Em novembro, Opera Mundi também noticiou o caso de uma criança brasileira de nove anos que teve os dedos das mãos decepados por meninos da mesma idade em uma escola em Cinfães, no distrito de Viseu. A mãe, Nívia Esteves, já havia comunicado aos professores e à direção que o seu filho estava sofrendo xenofobia e racismo no ambiente escolar, além de “puxões de cabelo, pontapés e enforcamento”. Hoje, a comunidade brasileira é a maior em Portugal. São mais de 500 mil residentes no país.

“A tentativa de responder todas as outras perguntas nos dá pistas sobre como o Chega foi sendo naturalizado na sociedade. Esse processo ocorreu com a conivência de setores da comunicação social, de políticos e quadros da direita”, lembra Hortmann, dando como exemplo o atual governo, que buscou “pautar as pautas” do partido de André Ventura, legitimando a agenda do Chega.

Segundo o historiador, “essa retórica serviu de justificativa para a criação de uma lei de imigração excessivamente restritiva, que, paradoxalmente, pode fomentar a imigração ilegal e o tráfico de pessoas”.

Quanto à ligação de membros neonazistas ao Chega, Carlos afirma ser crucial entender que a atuação violenta e criminosa desses grupos extremistas, amplamente denunciada pela mídia e punida pela polícia, acaba por criar, segundo ele, um contraste enganoso.

“É preciso ter consciência de que essa gente perigosa e violenta acaba por normalizar o Chega. Mesmo diante de denúncias e prisões, o partido consegue se apresentar no imaginário social, ainda que de forma falsa, como uma direita moderada. Na realidade, porém, trata-se de duas vertentes políticas de um mesmo projeto societário neofascista”, analisou.

Aliado de Trump

Outro ponto observado por Hortmann é sobre o fato da extrema direita, ao longo dos anos, ter conseguido juntar força política para incorporar o sentimento “antissistema”. De acordo com ele, partidos e movimentos da esquerda acabaram por ser “domesticados” politicamente a partir desse aspecto.
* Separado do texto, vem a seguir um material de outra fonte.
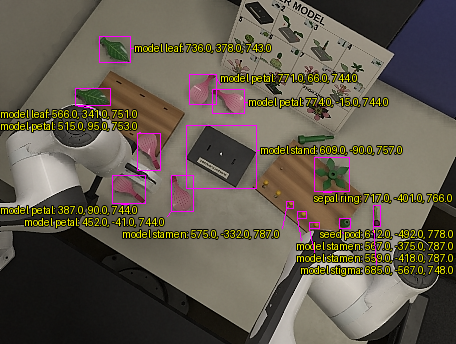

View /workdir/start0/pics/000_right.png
“A esquerda não está disposta a construir um imaginário de superação do capitalismo, mesmo que a longo prazo, mas vive numa eterna luta para ‘remendar’ os estragos que o capitalismo faz na sociedade. Estragos que são cada vez maiores, principalmente a destruição do meio ambiente. No final do dia, populações inteiras ficam sem nada, com dívidas e sem casa. Mas os donos das seguradoras e os grandes capitalistas continuam ricos e a viverem bem”, pontua.
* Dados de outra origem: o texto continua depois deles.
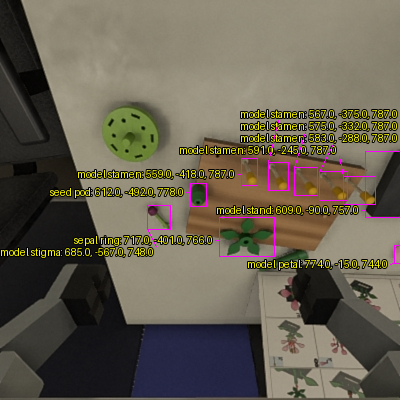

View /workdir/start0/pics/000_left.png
Mesmo sendo a força de esquerda com capilaridade social, para o pesquisador e historiador o PCP não conseguiu captar as transformações no capitalismo em Portugal, mantendo sua estratégia política presa a uma memória histórica importante, como o 25 de Abril, mas perde de vista o que chama de “consequências regressivas e reacionárias” que a vitória de legendas como o PS, PSD, CDS e afins, tivera na constituição do capitalismo e do Estado pós Revolução dos Cravos.
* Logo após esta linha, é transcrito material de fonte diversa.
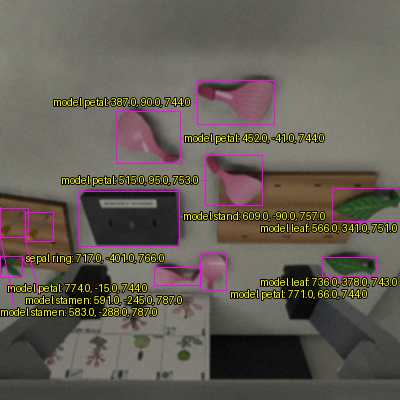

Sobre a possível influência da “política pela força”, promovida por Donald Trump, nas eleições presidenciais portuguesas, Hortmann avalia que esse impacto pode, sim, ocorrer. Segundo ele, esse efeito torna-se ainda mais plausível quando se observa a Estratégia de Segurança Nacional publicada pelos Estados Unidos em dezembro de 2025. Hortmann lembra ainda que Ventura vê em Trump um aliado, o que pode reforçar essa influência no contexto político português.

Porém, o pesquisador lembra que Portugal não tem grande relevância geoestratégica para o imperialismo capitalista. O principal interesse da Casa Branca estaria na Base das Lajes, nos Açores, que utilizam com ampla autonomia.

“A Europa, por sua vez, tornou-se uma espécie de vassala dos norte-americanos e, pela primeira vez na história geopolítica, não ocupa o centro de uma reconfiguração hegemônica. Mas acredito que Trump concentra sua atenção em potências como França, Reino Unido e Alemanha, que representam as principais economias e forças produtivas do continente”, finaliza.